Everything comes to a head as Tredoni goes to Catherine’s apartment, presumably to murder her. In a real dick-move, Alice, now free to do what she likes, places some cockroaches on Mr. Alphonso’s stomach while he sleeps. When he wakes up screaming, Tredoni tries to run, but when Alphonso opens the door, he assumes the little lady in the yellow slicker and mask is Alice, so he grabs her. Bad move. She plunges that knife into fat old Mr. Alphonso like he’s made out of melted cheese, which he may very well be. A detective gets a good look at Mrs. Tredoni, but she manages to escape and make it to the church on time, to borrow an Alan Jay Lerner lyric. Rather than simply sending a couple of officers into the church to escort this small old lady out, Father Tom devises a plan to ask her to come with him during communion. The police even suggest throwing a sniper up into the balcony, but Father Tom’s got this shit on lockdown, so no worries. Holy shit. Nobody’s ever made such a bad judgement call. He refuses to give her communion (you know, those dumb little wafers), and she points at Catherine and shouts: “But you give it to that whore!” You can see the wheels turning in her head, then she reaches a resolution. Yanking out her knife, she stabs Father Tom in the neck and blood gushes forth. Once again, people lose their shit and as Tredoni is finally led out and no one in particular tries to help Father Tom, they’re giving “thoughts and prayers” I guess, Alice picks up the bag with the bloody knife and it seems as though her transition from little bitch to stone-cold killer is complete.

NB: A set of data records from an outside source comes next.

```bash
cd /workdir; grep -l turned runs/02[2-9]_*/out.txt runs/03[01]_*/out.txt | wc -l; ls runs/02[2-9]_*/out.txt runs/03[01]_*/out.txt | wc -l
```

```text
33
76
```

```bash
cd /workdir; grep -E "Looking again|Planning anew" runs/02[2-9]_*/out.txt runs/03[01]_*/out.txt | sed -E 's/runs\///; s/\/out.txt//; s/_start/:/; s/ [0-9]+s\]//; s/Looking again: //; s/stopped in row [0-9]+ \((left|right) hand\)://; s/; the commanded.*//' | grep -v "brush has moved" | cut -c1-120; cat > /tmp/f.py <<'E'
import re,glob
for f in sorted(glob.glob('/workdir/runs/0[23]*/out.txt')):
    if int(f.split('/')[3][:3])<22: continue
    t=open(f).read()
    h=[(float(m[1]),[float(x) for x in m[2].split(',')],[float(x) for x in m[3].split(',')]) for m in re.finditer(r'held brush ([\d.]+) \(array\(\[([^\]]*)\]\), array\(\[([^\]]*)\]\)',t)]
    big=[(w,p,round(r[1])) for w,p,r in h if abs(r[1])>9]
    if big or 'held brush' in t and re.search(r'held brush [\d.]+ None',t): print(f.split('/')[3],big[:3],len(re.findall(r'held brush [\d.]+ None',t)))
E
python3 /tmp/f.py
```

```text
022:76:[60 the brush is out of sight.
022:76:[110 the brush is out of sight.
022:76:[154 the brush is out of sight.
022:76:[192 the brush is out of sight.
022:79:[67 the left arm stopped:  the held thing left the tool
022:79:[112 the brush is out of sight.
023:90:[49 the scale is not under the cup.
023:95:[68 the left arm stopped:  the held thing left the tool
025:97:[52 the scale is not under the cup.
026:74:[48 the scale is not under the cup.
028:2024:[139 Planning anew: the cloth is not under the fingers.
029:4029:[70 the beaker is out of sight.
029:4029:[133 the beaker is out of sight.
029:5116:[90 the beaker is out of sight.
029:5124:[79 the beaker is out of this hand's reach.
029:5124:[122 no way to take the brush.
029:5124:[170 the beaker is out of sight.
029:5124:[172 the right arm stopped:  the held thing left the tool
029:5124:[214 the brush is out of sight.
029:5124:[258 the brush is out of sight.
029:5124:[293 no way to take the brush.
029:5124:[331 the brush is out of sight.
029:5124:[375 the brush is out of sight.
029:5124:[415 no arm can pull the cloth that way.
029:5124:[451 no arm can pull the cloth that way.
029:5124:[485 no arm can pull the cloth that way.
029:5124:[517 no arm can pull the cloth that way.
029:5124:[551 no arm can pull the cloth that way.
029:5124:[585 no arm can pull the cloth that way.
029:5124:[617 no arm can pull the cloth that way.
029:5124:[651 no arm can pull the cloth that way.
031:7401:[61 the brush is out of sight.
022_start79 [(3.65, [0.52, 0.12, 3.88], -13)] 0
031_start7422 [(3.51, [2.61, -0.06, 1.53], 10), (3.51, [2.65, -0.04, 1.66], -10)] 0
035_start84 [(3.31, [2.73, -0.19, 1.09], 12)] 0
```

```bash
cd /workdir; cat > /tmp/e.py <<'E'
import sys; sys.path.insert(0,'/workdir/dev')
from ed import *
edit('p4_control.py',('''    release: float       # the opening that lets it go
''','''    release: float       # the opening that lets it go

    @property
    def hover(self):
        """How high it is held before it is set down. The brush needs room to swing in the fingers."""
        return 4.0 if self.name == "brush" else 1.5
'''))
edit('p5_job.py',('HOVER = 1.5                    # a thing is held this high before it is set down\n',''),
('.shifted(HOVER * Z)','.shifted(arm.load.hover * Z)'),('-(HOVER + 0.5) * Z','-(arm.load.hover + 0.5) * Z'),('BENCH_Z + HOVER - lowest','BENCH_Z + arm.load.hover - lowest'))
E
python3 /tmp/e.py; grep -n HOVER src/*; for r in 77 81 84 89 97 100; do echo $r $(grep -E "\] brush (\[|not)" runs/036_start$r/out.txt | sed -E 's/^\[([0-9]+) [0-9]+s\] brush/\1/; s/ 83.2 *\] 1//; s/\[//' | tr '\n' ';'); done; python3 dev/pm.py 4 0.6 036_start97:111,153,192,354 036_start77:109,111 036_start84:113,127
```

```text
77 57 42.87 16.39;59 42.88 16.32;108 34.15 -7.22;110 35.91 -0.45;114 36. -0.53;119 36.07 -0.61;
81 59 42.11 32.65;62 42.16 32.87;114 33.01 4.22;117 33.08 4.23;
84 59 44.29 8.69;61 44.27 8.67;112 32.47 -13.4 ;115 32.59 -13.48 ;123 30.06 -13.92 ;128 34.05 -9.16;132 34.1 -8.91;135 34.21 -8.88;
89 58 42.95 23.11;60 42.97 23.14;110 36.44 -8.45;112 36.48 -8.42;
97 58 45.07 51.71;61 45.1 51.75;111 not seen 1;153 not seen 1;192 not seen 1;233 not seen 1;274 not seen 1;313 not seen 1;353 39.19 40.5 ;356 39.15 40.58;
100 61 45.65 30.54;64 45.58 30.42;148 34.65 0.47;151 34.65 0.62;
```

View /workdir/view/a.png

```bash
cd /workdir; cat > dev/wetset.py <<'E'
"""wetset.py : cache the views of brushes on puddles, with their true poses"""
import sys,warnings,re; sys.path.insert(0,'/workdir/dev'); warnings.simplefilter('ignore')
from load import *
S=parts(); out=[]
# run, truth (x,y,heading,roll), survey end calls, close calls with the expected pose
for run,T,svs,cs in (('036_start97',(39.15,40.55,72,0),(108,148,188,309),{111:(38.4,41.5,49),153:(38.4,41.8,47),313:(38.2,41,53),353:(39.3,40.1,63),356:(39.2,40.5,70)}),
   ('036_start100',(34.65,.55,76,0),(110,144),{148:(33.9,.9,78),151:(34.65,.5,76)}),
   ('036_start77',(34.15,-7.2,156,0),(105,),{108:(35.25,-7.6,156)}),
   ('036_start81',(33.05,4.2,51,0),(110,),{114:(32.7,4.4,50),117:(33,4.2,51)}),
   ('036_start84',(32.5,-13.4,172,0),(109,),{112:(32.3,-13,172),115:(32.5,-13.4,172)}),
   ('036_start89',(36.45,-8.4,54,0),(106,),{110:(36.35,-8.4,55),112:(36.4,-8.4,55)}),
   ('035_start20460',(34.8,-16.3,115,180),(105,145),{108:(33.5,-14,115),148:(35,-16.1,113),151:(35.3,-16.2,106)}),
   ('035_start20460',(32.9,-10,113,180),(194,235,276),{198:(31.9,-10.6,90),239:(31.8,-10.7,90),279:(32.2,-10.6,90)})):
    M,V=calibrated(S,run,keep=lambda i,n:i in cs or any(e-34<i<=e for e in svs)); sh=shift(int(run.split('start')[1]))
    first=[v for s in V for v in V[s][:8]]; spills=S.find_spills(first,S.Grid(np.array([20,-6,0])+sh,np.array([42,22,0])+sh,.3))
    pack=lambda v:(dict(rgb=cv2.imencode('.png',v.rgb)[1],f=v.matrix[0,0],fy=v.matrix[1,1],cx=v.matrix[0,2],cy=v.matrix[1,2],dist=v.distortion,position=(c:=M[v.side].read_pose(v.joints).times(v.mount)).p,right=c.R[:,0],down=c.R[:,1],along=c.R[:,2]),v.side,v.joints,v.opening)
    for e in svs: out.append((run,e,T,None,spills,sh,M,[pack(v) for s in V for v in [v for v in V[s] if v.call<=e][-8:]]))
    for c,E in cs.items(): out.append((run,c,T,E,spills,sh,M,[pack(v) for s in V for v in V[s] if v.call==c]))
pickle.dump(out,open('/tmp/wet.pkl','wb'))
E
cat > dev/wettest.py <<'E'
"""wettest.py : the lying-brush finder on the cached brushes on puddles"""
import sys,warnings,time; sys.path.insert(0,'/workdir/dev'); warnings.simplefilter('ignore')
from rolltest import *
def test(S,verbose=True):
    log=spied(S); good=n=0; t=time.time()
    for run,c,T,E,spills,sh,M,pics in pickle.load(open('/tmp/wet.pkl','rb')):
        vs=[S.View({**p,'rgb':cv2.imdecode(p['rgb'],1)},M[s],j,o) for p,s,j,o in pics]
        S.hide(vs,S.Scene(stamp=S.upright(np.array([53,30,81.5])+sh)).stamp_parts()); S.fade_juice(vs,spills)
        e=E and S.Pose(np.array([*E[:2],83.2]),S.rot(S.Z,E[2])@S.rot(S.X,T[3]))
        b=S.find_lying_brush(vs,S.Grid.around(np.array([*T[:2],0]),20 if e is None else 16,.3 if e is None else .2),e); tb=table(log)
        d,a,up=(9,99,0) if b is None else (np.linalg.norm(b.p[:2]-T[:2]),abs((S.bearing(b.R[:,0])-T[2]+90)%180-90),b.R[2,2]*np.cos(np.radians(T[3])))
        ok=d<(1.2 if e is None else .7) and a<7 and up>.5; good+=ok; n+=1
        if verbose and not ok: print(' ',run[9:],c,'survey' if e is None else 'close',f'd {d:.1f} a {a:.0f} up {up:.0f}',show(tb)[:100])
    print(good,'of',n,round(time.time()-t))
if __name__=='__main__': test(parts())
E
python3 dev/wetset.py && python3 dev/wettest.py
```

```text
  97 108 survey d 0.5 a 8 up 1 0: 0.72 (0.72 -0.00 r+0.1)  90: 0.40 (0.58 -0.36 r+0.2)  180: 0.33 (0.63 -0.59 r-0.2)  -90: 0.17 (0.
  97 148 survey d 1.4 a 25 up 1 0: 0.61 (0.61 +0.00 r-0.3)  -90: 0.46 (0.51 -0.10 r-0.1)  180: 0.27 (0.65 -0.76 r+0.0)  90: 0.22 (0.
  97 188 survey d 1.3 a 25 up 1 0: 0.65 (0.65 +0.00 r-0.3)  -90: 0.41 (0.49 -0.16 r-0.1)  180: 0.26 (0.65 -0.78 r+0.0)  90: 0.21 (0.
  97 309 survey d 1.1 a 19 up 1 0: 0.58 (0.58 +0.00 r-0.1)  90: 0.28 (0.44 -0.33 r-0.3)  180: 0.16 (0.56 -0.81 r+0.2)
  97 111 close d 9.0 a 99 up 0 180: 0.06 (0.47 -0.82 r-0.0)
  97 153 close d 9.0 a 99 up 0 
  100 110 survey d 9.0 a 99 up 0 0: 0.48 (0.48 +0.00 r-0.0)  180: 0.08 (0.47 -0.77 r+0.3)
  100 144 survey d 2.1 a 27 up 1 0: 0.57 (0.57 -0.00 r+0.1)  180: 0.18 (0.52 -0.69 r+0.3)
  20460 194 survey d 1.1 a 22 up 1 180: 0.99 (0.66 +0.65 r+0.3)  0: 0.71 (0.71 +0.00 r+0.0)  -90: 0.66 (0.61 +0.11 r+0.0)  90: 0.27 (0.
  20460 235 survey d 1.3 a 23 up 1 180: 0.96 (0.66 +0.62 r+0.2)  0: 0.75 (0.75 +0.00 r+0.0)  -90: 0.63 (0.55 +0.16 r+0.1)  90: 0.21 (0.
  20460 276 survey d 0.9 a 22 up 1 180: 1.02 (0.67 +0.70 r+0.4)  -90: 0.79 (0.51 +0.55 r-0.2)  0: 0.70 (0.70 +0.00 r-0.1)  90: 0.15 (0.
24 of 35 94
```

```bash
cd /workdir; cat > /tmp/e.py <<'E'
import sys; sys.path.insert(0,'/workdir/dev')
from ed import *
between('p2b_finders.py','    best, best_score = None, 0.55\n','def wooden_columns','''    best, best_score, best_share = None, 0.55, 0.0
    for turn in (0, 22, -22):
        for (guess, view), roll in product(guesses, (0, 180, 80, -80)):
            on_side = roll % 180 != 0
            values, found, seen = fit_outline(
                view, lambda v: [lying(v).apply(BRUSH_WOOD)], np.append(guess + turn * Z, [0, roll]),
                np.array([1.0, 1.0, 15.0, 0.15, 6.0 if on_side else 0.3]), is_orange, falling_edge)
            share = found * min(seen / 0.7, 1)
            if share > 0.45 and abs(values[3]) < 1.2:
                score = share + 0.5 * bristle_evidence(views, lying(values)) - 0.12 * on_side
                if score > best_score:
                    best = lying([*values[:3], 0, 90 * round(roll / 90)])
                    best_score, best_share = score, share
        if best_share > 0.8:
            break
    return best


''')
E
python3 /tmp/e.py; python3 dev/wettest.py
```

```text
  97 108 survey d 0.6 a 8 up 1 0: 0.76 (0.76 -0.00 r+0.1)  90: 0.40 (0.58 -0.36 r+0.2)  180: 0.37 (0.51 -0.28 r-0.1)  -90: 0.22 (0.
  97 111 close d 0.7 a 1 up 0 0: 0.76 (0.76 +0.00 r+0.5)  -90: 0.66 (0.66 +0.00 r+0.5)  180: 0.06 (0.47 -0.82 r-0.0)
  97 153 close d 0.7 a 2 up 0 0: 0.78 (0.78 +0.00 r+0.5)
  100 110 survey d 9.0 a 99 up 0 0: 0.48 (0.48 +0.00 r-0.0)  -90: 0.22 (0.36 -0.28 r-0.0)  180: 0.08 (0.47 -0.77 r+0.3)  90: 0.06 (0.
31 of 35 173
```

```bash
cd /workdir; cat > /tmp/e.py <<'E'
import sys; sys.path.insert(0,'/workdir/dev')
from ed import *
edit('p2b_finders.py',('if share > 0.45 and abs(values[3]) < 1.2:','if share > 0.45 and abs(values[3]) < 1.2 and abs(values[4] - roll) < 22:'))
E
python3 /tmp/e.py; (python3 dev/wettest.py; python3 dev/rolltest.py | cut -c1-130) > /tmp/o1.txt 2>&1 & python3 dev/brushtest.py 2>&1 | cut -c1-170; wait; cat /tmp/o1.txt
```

In the best tradition of Black Devil Doll from Hell, Alfred Sole was responsible for a great deal of the behind-the-scenes work but added phony names to the credits in order to give off the illusion of professionalism. His co-producer, an absolute shyster of a lawyer named Richard Rosenberg, essentially pulled a Max Bialystock and raised way more money than was needed for the film. Sole was so busy doing practically everything on the film, including wardrobe, special effects, and going through seven cameramen due to the stop-and-start nature of the filming, that he just signed whatever Rosenberg put in front of him, resulting in Rosenberg pocketing several thousand dollars for himself while supposedly “raising funds.” Rosenberg claimed the film cost five hundred thousand dollars, while Sole insists it was only three hundred thousand, at best. In the end, Sole signed away a great deal of the rights to the film and many members of his crew and family were never able to get their money back.

It’s very possible that the reason Sole was unable to see through Rosenberg’s ruse sooner was due to his on-set clashes with Linda Miller. Although they later became friends, he called her “a nightmare” and “the actress from hell.” Married to Pulitzer Prize-winning playwright and Exorcist actor Jason Miller, her main claim to fame was being Jackie Gleason’s daughter. However, according to Sole, she hated anyone knowing that fact and kept it a secret. While Sole also claims that she’d walk around and tell people about her famous papa, when he casually mentioned to some of the extras who her father was, she came running into the middle of a scene having slashed her wrists. The cuts weren’t deep enough to prove fatal and with the film three-quarters of the way complete, he was able to persuade her to finish and he points out that if viewers look carefully, the sleeves around her wrists are quite tight.

Thanks to the Herculean efforts of editor Edward Salier (The Garbage Pail Kids Movie, Roller Boogie), the movie was finished. Sole designed the poster and the film was to be distributed by Columbia Pictures along with a Bantam book tie-in, one of the first of its kind. Unfortunately, due to Rosenberg’s duplicitous nature, the deal was cancelled and the film was in limbo for a while before being picked up by Allied Artists. It’s a picture of many strengths, with a strong visual style and a quietly chilling score by Stephen Lawrence, who described his process as “imagining a cloud of bad karma hovering.” The film can be enjoyed both as a smart thriller or a campy masterclass in over-the-top acting. Either way, it’s a very accomplished and evocative film.